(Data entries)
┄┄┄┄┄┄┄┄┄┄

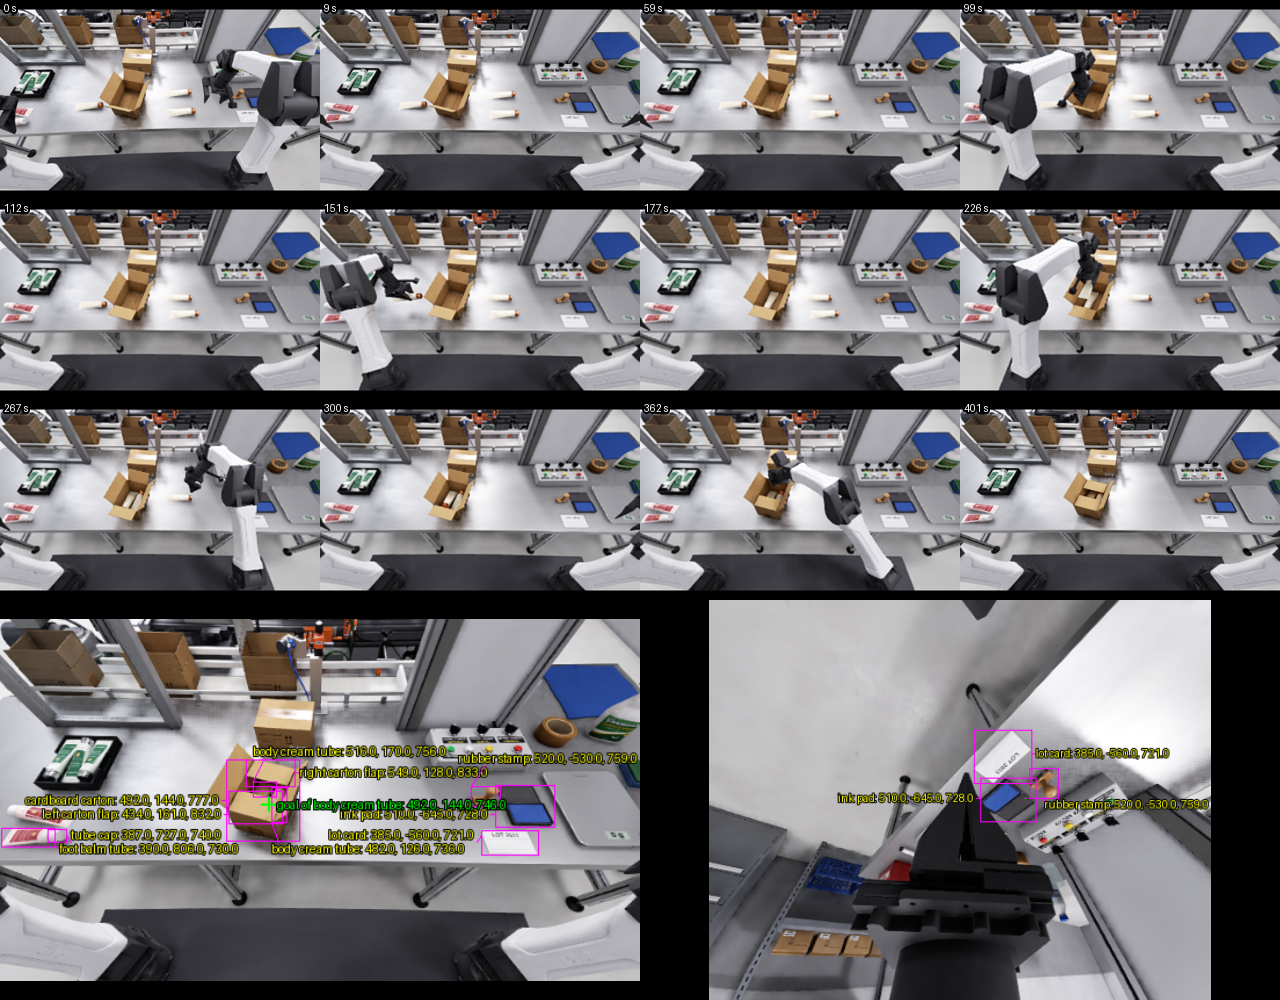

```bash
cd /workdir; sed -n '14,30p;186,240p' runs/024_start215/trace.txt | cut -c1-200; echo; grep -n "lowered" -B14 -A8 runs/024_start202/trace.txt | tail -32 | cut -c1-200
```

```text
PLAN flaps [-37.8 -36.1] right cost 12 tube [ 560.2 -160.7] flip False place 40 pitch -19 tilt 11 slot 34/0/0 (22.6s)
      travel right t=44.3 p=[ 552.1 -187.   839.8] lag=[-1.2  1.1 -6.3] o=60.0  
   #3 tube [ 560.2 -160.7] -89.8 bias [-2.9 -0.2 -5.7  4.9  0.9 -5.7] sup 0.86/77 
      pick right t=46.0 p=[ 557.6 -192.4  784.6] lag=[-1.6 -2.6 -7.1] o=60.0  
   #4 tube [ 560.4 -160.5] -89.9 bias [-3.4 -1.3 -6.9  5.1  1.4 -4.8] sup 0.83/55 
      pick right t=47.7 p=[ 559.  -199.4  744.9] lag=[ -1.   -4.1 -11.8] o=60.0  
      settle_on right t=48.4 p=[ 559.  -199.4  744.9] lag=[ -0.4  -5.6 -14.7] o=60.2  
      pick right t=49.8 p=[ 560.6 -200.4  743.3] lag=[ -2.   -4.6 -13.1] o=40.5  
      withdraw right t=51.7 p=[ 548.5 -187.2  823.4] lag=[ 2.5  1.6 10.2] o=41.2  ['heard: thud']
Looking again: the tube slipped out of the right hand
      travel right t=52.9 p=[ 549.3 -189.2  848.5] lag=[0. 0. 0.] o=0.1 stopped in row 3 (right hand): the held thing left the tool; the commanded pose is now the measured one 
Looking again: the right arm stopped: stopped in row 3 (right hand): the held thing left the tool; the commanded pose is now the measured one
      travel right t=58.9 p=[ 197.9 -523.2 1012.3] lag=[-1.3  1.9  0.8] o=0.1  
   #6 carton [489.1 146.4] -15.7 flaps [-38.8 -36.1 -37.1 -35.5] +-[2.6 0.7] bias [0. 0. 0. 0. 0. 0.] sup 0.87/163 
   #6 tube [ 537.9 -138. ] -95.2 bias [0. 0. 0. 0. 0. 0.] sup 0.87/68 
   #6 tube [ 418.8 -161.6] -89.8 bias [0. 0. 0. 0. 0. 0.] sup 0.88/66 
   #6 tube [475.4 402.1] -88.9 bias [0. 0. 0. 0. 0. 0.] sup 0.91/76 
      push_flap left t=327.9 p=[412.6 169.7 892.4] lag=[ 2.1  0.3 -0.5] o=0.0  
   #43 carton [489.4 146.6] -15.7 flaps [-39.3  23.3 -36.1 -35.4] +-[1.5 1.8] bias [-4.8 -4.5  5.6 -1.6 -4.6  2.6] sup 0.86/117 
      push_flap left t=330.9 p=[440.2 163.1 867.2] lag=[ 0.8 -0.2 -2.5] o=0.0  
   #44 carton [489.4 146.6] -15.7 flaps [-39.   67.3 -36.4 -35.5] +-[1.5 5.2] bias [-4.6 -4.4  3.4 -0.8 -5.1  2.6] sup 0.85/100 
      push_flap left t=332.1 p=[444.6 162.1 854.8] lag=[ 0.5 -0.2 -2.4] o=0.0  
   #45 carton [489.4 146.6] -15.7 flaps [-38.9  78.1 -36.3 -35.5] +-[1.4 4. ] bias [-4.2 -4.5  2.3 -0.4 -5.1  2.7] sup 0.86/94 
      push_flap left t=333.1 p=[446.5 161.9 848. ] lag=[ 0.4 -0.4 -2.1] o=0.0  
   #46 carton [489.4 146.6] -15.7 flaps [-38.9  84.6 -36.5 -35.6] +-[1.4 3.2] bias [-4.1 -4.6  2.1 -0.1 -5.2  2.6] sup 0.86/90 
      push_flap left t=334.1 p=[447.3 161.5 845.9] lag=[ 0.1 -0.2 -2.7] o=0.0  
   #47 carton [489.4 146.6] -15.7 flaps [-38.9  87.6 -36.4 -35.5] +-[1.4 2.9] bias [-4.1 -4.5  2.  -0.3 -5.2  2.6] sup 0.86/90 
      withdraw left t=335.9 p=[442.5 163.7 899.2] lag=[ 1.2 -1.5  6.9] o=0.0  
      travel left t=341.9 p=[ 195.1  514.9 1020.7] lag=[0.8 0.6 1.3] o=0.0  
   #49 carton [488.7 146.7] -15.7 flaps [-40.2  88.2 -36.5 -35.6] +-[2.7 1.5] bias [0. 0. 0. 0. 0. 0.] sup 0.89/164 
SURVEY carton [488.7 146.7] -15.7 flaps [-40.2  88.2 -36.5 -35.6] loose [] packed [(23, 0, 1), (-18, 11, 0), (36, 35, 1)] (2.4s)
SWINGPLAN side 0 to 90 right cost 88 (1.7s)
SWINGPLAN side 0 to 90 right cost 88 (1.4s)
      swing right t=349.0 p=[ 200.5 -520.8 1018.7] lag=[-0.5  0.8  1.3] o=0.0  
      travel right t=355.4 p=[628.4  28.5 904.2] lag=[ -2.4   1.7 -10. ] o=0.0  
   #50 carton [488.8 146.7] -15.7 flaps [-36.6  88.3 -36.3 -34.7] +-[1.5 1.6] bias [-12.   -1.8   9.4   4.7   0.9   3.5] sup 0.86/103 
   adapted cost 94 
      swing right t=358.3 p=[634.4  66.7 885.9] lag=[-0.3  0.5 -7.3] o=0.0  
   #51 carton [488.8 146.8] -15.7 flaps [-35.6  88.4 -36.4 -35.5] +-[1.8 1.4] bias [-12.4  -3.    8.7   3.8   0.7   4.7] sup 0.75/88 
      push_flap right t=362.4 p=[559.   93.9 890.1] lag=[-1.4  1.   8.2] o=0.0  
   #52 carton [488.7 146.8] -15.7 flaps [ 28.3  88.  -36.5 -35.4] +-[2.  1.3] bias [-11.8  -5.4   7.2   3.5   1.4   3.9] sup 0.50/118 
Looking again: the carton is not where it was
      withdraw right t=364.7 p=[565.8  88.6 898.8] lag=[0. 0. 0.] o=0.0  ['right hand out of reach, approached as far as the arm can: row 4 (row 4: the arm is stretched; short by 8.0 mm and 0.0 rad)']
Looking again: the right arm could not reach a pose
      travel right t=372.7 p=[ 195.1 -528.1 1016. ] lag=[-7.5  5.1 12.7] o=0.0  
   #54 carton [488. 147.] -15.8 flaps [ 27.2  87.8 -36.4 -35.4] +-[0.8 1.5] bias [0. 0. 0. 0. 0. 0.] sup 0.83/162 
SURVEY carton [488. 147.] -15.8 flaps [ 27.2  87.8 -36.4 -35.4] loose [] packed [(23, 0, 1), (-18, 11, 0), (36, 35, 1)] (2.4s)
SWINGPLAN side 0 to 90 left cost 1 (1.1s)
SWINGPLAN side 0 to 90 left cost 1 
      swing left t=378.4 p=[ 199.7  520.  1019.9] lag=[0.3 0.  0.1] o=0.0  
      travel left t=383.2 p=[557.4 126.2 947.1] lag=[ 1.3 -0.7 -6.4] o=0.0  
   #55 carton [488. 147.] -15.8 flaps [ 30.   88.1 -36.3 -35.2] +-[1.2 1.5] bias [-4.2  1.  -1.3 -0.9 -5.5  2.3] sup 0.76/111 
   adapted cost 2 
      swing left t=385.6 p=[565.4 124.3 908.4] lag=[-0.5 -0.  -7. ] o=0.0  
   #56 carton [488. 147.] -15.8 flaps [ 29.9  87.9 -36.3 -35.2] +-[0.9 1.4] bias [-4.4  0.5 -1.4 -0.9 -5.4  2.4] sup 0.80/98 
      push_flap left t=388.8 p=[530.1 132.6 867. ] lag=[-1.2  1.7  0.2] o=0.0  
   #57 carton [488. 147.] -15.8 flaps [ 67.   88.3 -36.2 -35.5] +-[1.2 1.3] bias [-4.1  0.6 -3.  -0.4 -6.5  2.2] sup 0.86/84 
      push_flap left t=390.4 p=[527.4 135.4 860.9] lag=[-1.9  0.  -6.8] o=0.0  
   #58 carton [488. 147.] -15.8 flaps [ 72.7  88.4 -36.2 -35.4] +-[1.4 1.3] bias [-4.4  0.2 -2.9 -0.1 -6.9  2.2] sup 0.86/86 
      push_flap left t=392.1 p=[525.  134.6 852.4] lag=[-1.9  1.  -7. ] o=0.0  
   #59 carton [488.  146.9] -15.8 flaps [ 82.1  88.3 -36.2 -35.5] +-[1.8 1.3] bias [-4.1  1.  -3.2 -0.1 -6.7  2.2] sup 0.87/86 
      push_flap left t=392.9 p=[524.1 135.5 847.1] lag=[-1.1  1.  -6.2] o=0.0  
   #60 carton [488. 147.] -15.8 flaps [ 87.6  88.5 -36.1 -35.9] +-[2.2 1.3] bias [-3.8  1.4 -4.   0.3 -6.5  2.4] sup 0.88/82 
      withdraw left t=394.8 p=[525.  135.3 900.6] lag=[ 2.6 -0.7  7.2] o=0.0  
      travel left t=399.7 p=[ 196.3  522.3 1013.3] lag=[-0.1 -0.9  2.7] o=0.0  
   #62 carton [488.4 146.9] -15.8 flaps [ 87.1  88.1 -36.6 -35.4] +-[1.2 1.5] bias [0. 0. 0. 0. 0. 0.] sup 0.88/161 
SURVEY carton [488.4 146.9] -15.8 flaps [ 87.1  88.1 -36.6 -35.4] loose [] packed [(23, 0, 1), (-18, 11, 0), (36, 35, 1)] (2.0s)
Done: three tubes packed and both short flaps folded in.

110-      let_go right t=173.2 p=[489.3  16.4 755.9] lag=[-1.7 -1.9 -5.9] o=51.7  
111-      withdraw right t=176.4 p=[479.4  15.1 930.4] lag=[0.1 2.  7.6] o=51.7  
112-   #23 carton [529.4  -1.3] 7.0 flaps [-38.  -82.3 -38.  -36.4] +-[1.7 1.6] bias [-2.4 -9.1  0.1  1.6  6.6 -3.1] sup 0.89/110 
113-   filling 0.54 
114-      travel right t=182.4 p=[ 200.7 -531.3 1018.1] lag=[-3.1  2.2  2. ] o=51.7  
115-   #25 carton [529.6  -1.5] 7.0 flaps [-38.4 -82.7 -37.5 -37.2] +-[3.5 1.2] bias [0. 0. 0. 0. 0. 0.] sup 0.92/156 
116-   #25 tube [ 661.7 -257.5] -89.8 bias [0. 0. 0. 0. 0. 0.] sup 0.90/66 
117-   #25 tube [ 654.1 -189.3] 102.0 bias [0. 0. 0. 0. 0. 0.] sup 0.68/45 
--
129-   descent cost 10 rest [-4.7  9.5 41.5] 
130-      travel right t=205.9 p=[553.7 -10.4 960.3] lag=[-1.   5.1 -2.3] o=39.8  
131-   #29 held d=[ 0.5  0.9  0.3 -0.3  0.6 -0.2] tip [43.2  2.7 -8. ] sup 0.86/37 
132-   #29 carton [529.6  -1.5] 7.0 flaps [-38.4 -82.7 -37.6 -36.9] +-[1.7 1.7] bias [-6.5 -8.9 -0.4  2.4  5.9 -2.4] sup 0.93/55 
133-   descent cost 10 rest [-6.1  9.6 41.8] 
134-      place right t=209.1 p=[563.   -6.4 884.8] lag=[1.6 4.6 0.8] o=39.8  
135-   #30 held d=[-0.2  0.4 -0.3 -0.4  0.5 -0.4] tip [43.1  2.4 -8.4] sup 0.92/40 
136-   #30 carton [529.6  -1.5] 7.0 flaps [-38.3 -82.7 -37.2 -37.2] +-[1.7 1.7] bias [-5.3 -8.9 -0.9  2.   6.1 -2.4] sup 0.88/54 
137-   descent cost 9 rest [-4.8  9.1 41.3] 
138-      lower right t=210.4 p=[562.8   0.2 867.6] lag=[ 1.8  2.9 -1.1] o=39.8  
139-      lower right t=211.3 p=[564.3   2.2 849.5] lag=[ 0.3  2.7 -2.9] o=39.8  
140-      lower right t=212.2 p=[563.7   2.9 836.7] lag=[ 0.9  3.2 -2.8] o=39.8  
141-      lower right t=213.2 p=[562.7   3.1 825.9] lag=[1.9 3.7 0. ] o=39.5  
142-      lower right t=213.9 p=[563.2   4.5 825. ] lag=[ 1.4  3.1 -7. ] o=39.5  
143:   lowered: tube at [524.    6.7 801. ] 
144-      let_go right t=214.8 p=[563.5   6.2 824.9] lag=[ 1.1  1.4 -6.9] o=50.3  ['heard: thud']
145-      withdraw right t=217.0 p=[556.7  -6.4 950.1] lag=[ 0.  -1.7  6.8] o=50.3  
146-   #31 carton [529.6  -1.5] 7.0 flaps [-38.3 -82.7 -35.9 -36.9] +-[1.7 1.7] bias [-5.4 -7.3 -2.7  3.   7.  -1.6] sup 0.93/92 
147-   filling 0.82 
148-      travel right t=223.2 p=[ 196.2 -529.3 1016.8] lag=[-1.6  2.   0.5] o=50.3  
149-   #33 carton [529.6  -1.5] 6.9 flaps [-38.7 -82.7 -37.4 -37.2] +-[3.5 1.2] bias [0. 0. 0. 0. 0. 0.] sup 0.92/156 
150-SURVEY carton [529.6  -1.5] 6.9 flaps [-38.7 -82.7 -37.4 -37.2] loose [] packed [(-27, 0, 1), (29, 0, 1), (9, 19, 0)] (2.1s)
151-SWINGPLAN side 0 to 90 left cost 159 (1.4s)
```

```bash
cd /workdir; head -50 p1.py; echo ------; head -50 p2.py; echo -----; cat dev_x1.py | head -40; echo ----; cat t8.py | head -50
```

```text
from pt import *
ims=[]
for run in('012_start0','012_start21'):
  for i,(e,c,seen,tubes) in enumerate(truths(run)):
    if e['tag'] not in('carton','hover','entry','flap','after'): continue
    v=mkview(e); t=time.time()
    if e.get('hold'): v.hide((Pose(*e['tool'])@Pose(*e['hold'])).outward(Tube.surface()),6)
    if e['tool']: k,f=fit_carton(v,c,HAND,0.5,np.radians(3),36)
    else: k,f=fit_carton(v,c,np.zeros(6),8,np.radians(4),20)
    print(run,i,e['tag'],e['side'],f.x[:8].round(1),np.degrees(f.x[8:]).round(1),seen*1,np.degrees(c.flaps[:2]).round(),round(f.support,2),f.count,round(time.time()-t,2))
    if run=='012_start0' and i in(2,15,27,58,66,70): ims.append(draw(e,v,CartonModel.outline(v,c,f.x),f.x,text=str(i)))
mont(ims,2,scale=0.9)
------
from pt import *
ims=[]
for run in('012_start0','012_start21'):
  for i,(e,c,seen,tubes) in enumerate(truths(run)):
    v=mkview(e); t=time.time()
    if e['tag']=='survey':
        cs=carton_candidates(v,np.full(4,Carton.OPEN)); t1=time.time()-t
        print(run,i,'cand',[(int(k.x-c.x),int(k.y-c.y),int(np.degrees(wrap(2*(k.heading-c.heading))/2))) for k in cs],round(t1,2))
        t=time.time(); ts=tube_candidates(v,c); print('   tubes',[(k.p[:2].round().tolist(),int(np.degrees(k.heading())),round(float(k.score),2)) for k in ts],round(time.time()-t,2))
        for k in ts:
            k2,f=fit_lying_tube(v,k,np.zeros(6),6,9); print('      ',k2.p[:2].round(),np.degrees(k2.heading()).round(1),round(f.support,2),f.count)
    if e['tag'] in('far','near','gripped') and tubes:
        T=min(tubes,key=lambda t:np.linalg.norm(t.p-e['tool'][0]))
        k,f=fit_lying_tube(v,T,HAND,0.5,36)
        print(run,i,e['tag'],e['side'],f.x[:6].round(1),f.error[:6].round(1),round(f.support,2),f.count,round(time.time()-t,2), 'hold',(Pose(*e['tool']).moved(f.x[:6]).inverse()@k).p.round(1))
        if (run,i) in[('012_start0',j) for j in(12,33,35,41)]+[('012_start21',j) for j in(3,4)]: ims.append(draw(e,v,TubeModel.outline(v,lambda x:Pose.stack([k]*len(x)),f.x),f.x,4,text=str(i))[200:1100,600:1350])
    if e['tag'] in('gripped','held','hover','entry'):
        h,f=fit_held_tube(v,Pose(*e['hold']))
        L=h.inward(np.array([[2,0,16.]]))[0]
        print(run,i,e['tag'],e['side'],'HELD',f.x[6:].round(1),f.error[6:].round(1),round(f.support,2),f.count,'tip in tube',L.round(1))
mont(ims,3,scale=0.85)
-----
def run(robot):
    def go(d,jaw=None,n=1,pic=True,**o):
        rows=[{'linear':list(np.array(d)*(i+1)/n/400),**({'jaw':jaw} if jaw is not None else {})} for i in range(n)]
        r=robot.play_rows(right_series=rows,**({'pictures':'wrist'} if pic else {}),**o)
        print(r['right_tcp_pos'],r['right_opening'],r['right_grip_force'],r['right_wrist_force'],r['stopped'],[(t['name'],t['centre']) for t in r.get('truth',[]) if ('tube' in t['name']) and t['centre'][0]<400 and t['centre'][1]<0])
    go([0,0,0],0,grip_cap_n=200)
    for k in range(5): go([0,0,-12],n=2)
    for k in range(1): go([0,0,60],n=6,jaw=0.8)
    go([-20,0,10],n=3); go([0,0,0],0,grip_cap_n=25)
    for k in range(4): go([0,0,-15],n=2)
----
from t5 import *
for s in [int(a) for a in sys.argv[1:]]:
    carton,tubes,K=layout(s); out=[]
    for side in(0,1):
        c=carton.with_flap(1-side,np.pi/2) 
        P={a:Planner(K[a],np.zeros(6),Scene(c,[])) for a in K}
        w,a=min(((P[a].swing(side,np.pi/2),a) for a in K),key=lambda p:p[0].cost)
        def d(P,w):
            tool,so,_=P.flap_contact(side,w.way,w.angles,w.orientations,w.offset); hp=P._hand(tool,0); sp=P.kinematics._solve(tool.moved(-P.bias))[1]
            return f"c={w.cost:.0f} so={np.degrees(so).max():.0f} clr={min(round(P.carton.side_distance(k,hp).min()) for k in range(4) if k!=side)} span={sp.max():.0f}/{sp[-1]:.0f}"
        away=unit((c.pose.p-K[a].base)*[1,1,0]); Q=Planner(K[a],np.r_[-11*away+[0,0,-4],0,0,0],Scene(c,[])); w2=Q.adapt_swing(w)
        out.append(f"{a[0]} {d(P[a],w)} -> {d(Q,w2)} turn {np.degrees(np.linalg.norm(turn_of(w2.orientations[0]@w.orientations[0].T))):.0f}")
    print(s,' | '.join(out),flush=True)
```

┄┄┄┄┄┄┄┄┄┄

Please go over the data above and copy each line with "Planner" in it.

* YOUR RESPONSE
        P={a:Planner(K[a],np.zeros(6),Scene(c,[])) for a in K}
        away=unit((c.pose.p-K[a].base)*[1,1,0]); Q=Planner(K[a],np.r_[-11*away+[0,0,-4],0,0,0],Scene(c,[])); w2=Q.adapt_swing(w)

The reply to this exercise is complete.